Taizhou is located in central Zhejiang province, the eastern part of China. Zhejiang is economically developed and the GDP per capita of Taizhou was ¥72912 (about US$10000) in 201721. The rural population accounted for 37.8% of the total population (about 6 million) of Taizhou21. Four villages were purposively selected for this study, including two in Luqiao district and two in Linhai city.
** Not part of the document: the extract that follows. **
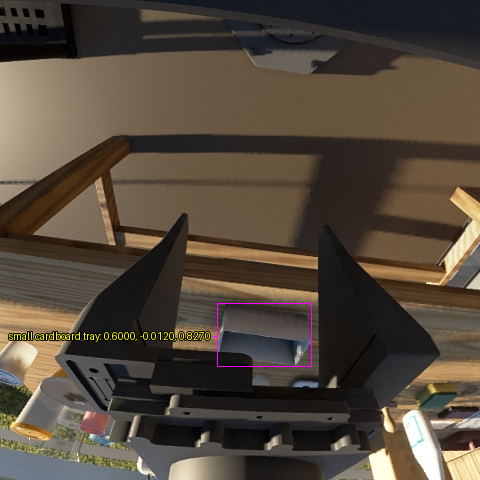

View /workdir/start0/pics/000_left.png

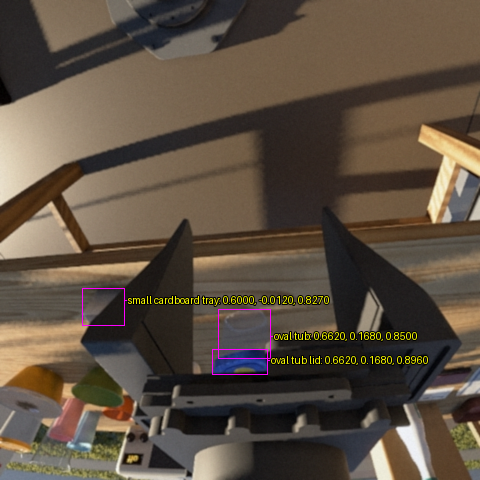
Dali is the autonomous prefecture for the Bai minority, located in the western part of China. The GDP per capita in 2017 of Dali was ¥29846 (about US$4500)22. All the four villages from Jianchuan country were purposively selected for this study. The total population of Jianchuan was over 18 million in 2016, with ethnic Bai people accounting for the majority (89.9%)23.
Sample
The study population consisted of household members of children aged ≤5 years in the selected community. To be eligible, all these households must have at least an adult smoker (smoking one or more cigarettes daily for the past 30 days) who resided in the same house with the child and were able to communicate in Mandarin Chinese. All the eligible households were approached to participate in the study. These households were part of another large ongoing study addressing secondhand smoke exposure among children. One smoker and the main caregiver of the child were invited to participate in the survey. If a household contained more than one smoker, then the smoker who spends more time with the child was recruited.
Procedure
Local community health workers (CHWs) or village doctors screened households, following the child health records available in the community health center, and invited eligible households to participate in the study. Trained interviewers, accompanied by CHWs, visited households that agreed to participate in the study during a pre-agreed time. The interviewers described the purpose and details of the study and sought informed consent from the participants. After confirming subjects’ informed consent, interviewers completed the survey interview. The study was reviewed and approved by the Ethics Committee of Duke Kunshan University (IRB No: 2016ABDU003).
Data collection
The study was conducted in March 2018 in Taizhou and June 2018 in Dali. Students from local colleges/universities were recruited as interviewers and trained to collect data. The interviewers received a half-day training (3 hours), delivered by the research team, to learn the necessary communication and interviewing skills, ethical conduct of human subject’s research, and details of the study. One of the researchers (JH) took the interviewers through the questionnaires question-by-question and explained the information required thoroughly. Mock interview sessions were performed to allow interviewers to practice.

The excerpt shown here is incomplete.